[Paper] The FACTS Leaderboard: A Comprehensive Benchmark for Large Language Model Factuality
Source: arXiv - 2512.10791v1
Overview
The paper presents The FACTS Leaderboard, a new, publicly‑available benchmark suite that measures how factually accurate large language models (LLMs) are across a wide range of real‑world tasks. By unifying four complementary sub‑benchmarks—multimodal QA, closed‑book knowledge, search‑augmented answering, and long‑form grounding—the authors aim to give developers a single, reliable score to compare models and track progress on factuality.
Key Contributions
- Unified factuality suite that aggregates performance on four distinct sub‑leaderboards, covering image‑based QA, parametric knowledge, retrieval‑augmented QA, and document‑grounded generation.
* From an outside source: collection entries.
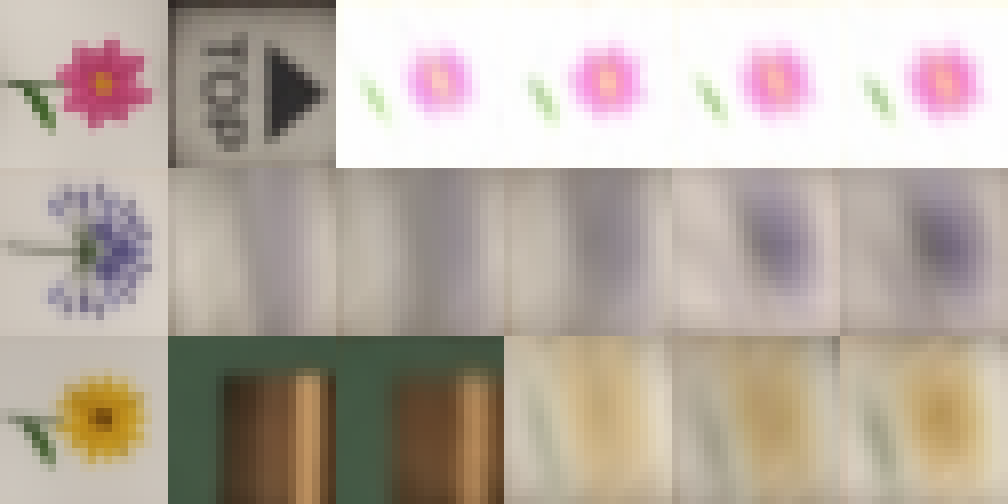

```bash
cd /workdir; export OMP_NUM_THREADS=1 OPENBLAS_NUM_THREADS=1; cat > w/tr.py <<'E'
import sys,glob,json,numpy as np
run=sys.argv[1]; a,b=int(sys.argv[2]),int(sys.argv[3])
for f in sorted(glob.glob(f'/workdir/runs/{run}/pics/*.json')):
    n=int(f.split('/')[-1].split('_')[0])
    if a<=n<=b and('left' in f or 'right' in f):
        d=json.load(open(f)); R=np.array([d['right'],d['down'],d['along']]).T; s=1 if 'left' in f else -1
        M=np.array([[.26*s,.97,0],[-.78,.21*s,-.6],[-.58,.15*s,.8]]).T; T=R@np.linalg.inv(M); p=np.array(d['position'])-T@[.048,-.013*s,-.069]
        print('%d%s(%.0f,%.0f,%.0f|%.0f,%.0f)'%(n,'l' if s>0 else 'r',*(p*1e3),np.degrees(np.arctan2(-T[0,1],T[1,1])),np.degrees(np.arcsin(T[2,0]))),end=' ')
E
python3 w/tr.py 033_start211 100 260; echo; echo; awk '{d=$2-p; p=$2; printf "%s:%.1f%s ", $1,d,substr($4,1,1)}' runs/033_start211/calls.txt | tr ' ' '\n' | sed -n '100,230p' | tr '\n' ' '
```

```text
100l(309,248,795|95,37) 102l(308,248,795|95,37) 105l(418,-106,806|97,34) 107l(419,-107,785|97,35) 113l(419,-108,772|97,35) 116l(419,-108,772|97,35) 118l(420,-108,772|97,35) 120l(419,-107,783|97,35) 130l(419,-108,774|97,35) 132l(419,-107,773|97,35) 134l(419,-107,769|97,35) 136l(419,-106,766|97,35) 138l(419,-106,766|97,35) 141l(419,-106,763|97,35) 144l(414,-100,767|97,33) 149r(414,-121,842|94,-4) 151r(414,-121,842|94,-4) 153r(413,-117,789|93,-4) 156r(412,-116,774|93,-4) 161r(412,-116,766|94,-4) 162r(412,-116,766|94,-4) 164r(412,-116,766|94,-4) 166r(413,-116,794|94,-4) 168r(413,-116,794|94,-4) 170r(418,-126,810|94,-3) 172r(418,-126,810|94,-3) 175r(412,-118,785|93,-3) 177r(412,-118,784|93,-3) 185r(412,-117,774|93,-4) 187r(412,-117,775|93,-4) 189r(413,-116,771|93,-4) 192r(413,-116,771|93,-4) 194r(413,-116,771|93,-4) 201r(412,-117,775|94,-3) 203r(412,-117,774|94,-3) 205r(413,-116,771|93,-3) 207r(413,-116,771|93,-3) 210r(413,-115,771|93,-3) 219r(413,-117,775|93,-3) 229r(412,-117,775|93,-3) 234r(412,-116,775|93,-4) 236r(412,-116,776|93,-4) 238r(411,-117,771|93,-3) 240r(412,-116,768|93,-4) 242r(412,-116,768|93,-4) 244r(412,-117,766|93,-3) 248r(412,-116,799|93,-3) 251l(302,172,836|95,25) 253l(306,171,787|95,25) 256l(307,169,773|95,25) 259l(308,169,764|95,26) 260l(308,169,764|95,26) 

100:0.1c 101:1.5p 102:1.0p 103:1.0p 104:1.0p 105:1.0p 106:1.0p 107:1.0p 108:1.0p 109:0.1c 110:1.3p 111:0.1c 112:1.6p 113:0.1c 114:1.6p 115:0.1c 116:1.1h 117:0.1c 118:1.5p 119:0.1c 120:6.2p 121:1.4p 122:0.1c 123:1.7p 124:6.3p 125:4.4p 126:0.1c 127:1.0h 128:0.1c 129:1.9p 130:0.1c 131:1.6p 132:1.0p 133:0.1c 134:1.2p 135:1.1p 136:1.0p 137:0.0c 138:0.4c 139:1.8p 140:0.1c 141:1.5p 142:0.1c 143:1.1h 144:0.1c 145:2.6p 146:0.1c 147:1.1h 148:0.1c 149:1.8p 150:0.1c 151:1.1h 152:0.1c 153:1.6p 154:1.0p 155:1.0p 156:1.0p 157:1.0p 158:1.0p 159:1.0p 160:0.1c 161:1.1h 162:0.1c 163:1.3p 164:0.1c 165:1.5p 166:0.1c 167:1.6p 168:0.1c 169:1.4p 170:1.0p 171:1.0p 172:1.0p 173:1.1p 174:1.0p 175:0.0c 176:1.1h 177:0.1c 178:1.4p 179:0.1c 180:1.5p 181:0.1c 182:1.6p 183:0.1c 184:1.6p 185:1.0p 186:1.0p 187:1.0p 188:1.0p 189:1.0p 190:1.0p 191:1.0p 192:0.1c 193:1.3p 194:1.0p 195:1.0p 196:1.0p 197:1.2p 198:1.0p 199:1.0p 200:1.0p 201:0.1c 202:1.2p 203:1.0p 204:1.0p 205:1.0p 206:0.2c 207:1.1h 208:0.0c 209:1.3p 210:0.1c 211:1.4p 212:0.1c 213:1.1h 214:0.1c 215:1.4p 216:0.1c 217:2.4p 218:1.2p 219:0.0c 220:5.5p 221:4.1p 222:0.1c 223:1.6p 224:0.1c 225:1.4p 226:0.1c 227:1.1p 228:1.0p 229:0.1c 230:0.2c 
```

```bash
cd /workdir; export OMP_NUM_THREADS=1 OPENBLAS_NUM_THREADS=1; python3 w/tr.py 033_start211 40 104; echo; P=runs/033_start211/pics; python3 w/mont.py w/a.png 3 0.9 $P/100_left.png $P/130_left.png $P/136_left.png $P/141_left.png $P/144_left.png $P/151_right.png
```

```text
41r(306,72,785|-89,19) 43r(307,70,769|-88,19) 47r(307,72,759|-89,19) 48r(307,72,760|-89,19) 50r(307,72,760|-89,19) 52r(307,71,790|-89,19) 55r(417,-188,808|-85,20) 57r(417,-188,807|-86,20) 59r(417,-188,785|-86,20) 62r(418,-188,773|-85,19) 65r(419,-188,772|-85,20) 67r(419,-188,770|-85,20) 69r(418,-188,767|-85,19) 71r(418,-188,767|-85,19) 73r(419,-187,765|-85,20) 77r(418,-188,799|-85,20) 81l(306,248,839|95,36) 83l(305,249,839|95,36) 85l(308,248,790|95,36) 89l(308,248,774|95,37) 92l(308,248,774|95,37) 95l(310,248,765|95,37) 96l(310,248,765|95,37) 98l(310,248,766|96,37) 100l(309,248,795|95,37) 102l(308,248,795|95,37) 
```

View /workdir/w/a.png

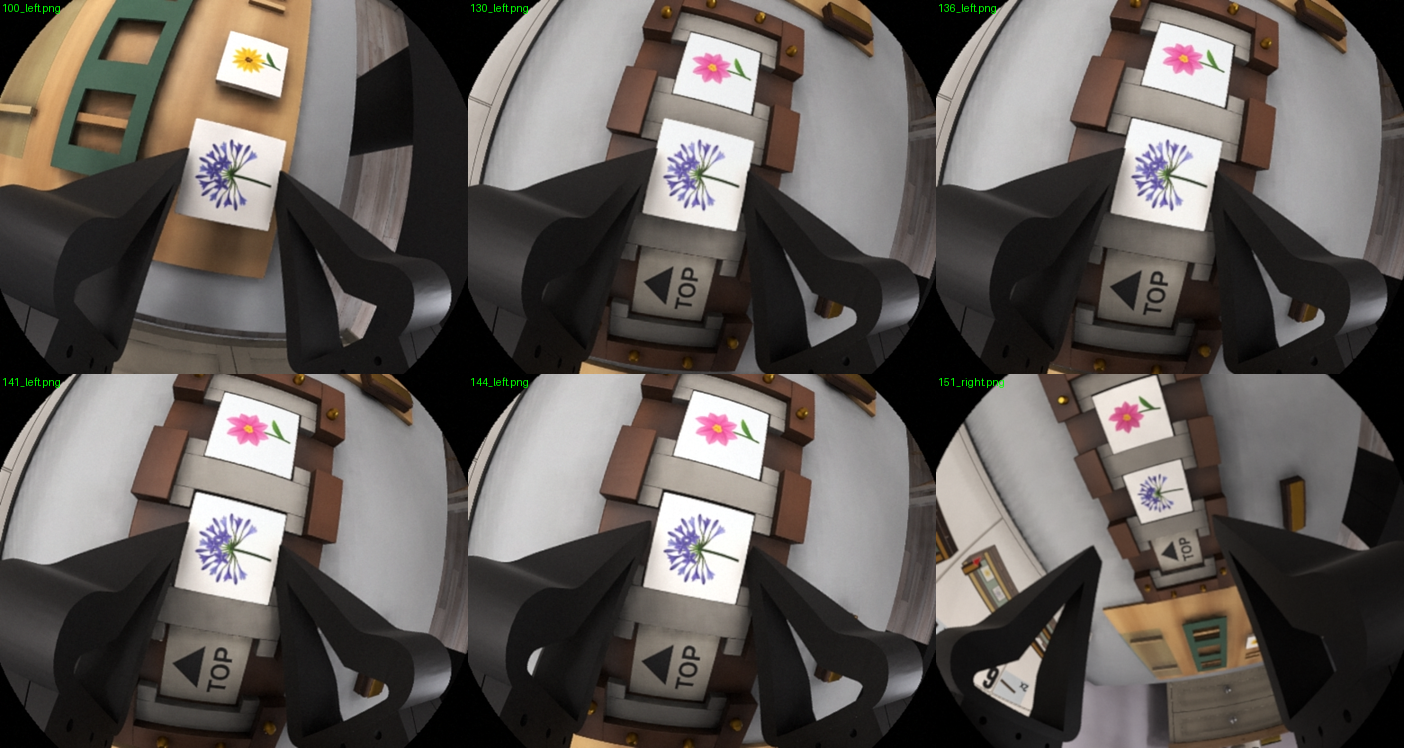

- Automated judging pipeline: each sub‑benchmark uses trained judge models (instead of costly human annotation) to score factuality at scale.
- Public leaderboard on Kaggle with both public and hidden test splits, enabling open competition while protecting against over‑fitting.
- Versioned Grounding benchmark (v2) with improved judge models that better detect hallucinations in long‑form text.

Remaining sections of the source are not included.